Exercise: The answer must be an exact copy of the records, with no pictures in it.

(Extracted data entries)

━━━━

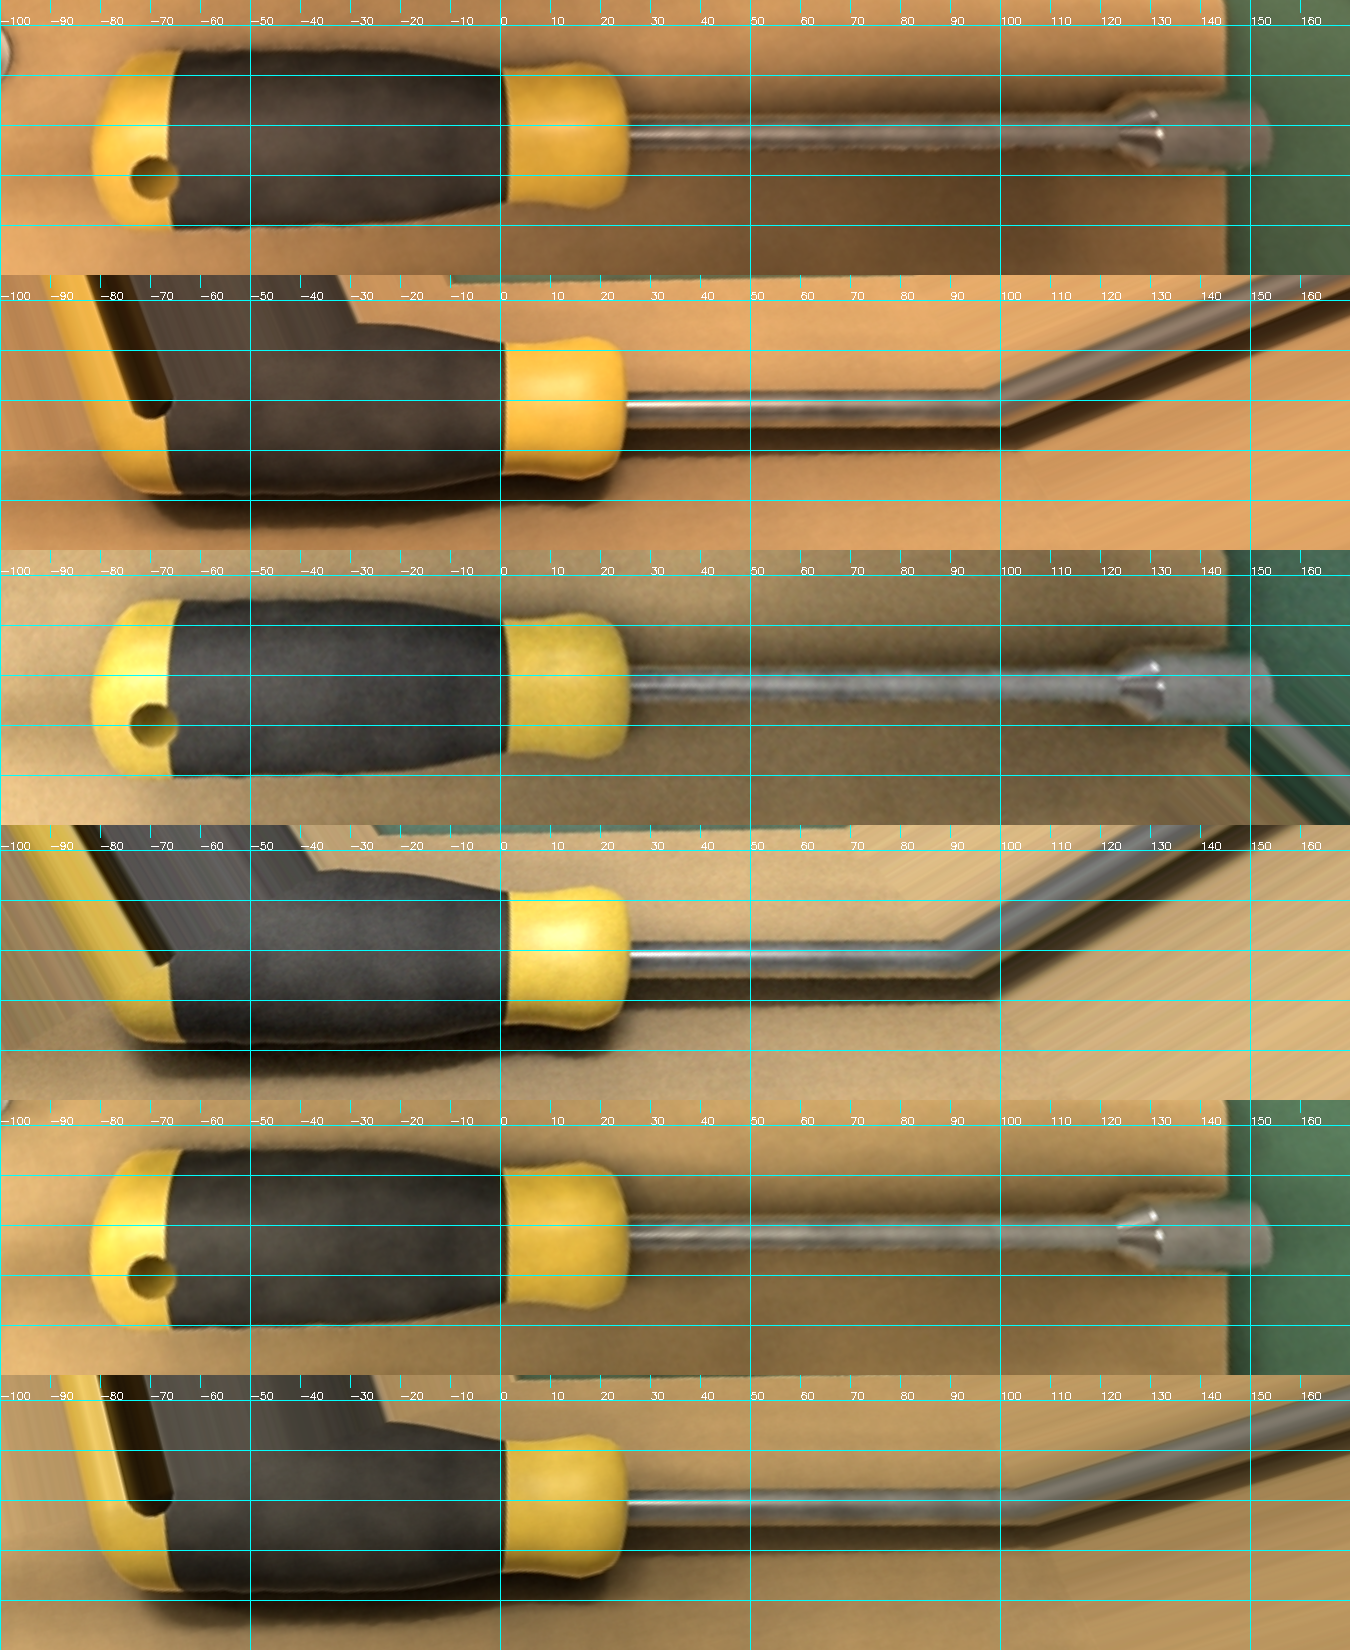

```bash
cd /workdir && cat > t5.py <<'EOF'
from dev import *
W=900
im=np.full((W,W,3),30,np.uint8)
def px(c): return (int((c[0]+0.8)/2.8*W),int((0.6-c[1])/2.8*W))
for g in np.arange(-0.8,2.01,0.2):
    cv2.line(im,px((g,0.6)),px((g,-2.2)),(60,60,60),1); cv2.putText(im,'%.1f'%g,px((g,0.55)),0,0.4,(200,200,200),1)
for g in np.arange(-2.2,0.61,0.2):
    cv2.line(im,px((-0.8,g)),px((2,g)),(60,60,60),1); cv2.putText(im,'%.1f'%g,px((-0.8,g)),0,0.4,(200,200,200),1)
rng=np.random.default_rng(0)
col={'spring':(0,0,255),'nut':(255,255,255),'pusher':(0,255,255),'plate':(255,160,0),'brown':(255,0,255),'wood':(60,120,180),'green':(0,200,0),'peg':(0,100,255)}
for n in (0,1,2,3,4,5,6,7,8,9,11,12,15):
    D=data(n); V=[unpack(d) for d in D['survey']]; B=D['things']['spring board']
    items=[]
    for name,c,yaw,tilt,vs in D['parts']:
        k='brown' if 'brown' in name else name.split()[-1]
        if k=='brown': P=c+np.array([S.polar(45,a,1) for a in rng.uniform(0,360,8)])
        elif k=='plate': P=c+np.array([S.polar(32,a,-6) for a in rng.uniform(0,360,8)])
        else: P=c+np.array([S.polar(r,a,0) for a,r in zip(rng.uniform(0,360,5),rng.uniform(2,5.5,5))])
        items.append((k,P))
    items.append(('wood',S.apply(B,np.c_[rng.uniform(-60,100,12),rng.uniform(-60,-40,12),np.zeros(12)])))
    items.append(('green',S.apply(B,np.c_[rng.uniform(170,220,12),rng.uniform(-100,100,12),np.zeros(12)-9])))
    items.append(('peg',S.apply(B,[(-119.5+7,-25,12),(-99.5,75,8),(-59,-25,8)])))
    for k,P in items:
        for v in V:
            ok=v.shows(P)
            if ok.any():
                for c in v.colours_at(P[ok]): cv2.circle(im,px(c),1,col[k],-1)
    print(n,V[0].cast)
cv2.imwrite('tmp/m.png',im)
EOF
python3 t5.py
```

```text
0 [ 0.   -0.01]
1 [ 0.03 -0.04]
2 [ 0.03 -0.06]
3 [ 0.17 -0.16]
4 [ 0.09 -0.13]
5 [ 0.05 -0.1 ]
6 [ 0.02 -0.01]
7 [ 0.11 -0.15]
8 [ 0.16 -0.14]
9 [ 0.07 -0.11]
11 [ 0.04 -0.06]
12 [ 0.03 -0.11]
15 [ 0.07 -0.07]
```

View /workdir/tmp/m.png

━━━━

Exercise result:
```bash
cd /workdir && cat > t5.py <<'EOF'
from dev import *
W=900
im=np.full((W,W,3),30,np.uint8)
def px(c): return (int((c[0]+0.8)/2.8*W),int((0.6-c[1])/2.8*W))
for g in np.arange(-0.8,2.01,0.2):
    cv2.line(im,px((g,0.6)),px((g,-2.2)),(60,60,60),1); cv2.putText(im,'%.1f'%g,px((g,0.55)),0,0.4,(200,200,200),1)
for g in np.arange(-2.2,0.61,0.2):
    cv2.line(im,px((-0.8,g)),px((2,g)),(60,60,60),1); cv2.putText(im,'%.1f'%g,px((-0.8,g)),0,0.4,(200,200,200),1)
rng=np.random.default_rng(0)
col={'spring':(0,0,255),'nut':(255,255,255),'pusher':(0,255,255),'plate':(255,160,0),'brown':(255,0,255),'wood':(60,120,180),'green':(0,200,0),'peg':(0,100,255)}
for n in (0,1,2,3,4,5,6,7,8,9,11,12,15):
    D=data(n); V=[unpack(d) for d in D['survey']]; B=D['things']['spring board']
    items=[]
    for name,c,yaw,tilt,vs in D['parts']:
        k='brown' if 'brown' in name else name.split()[-1]
        if k=='brown': P=c+np.array([S.polar(45,a,1) for a in rng.uniform(0,360,8)])
        elif k=='plate': P=c+np.array([S.polar(32,a,-6) for a in rng.uniform(0,360,8)])
        else: P=c+np.array([S.polar(r,a,0) for a,r in zip(rng.uniform(0,360,5),rng.uniform(2,5.5,5))])
        items.append((k,P))
    items.append(('wood',S.apply(B,np.c_[rng.uniform(-60,100,12),rng.uniform(-60,-40,12),np.zeros(12)])))
    items.append(('green',S.apply(B,np.c_[rng.uniform(170,220,12),rng.uniform(-100,100,12),np.zeros(12)-9])))
    items.append(('peg',S.apply(B,[(-119.5+7,-25,12),(-99.5,75,8),(-59,-25,8)])))
    for k,P in items:
        for v in V:
            ok=v.shows(P)
            if ok.any():
                for c in v.colours_at(P[ok]): cv2.circle(im,px(c),1,col[k],-1)
    print(n,V[0].cast)
cv2.imwrite('tmp/m.png',im)
EOF
python3 t5.py
```

```text
0 [ 0.   -0.01]
1 [ 0.03 -0.04]
2 [ 0.03 -0.06]
3 [ 0.17 -0.16]
4 [ 0.09 -0.13]
5 [ 0.05 -0.1 ]
6 [ 0.02 -0.01]
7 [ 0.11 -0.15]
8 [ 0.16 -0.14]
9 [ 0.07 -0.11]
11 [ 0.04 -0.06]
12 [ 0.03 -0.11]
15 [ 0.07 -0.07]
```

View /workdir/tmp/m.png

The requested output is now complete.